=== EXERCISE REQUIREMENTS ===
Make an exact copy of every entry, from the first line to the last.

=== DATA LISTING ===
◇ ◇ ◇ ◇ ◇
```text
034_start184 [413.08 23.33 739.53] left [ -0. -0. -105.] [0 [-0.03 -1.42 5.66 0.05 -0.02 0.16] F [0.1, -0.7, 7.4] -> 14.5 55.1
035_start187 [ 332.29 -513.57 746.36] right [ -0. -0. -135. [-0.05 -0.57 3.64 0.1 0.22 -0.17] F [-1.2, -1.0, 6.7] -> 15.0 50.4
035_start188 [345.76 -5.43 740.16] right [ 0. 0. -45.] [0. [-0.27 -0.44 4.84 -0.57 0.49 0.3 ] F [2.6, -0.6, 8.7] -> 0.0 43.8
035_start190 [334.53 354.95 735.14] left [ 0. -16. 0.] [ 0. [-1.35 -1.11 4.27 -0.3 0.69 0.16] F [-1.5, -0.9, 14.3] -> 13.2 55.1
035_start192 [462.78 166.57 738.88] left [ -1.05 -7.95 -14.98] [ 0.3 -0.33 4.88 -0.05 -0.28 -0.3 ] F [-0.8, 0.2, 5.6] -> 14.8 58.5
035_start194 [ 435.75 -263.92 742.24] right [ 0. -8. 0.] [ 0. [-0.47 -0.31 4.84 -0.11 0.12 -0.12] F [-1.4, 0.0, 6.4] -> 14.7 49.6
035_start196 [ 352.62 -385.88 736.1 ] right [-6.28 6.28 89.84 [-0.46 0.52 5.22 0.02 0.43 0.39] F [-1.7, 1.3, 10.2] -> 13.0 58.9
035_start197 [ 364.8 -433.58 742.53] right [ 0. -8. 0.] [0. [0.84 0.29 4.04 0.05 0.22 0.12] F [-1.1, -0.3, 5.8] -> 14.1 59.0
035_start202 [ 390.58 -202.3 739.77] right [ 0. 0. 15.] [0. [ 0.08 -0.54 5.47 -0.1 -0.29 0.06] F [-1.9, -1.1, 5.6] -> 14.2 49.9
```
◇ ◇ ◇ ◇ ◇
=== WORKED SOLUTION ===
```text
034_start184 [413.08 23.33 739.53] left [ -0. -0. -105.] [0 [-0.03 -1.42 5.66 0.05 -0.02 0.16] F [0.1, -0.7, 7.4] -> 14.5 55.1
035_start187 [ 332.29 -513.57 746.36] right [ -0. -0. -135. [-0.05 -0.57 3.64 0.1 0.22 -0.17] F [-1.2, -1.0, 6.7] -> 15.0 50.4
035_start188 [345.76 -5.43 740.16] right [ 0. 0. -45.] [0. [-0.27 -0.44 4.84 -0.57 0.49 0.3 ] F [2.6, -0.6, 8.7] -> 0.0 43.8
035_start190 [334.53 354.95 735.14] left [ 0. -16. 0.] [ 0. [-1.35 -1.11 4.27 -0.3 0.69 0.16] F [-1.5, -0.9, 14.3] -> 13.2 55.1
035_start192 [462.78 166.57 738.88] left [ -1.05 -7.95 -14.98] [ 0.3 -0.33 4.88 -0.05 -0.28 -0.3 ] F [-0.8, 0.2, 5.6] -> 14.8 58.5
035_start194 [ 435.75 -263.92 742.24] right [ 0. -8. 0.] [ 0. [-0.47 -0.31 4.84 -0.11 0.12 -0.12] F [-1.4, 0.0, 6.4] -> 14.7 49.6
035_start196 [ 352.62 -385.88 736.1 ] right [-6.28 6.28 89.84 [-0.46 0.52 5.22 0.02 0.43 0.39] F [-1.7, 1.3, 10.2] -> 13.0 58.9
035_start197 [ 364.8 -433.58 742.53] right [ 0. -8. 0.] [0. [0.84 0.29 4.04 0.05 0.22 0.12] F [-1.1, -0.3, 5.8] -> 14.1 59.0
035_start202 [ 390.58 -202.3 739.77] right [ 0. 0. 15.] [0. [ 0.08 -0.54 5.47 -0.1 -0.29 0.06] F [-1.9, -1.1, 5.6] -> 14.2 49.9
```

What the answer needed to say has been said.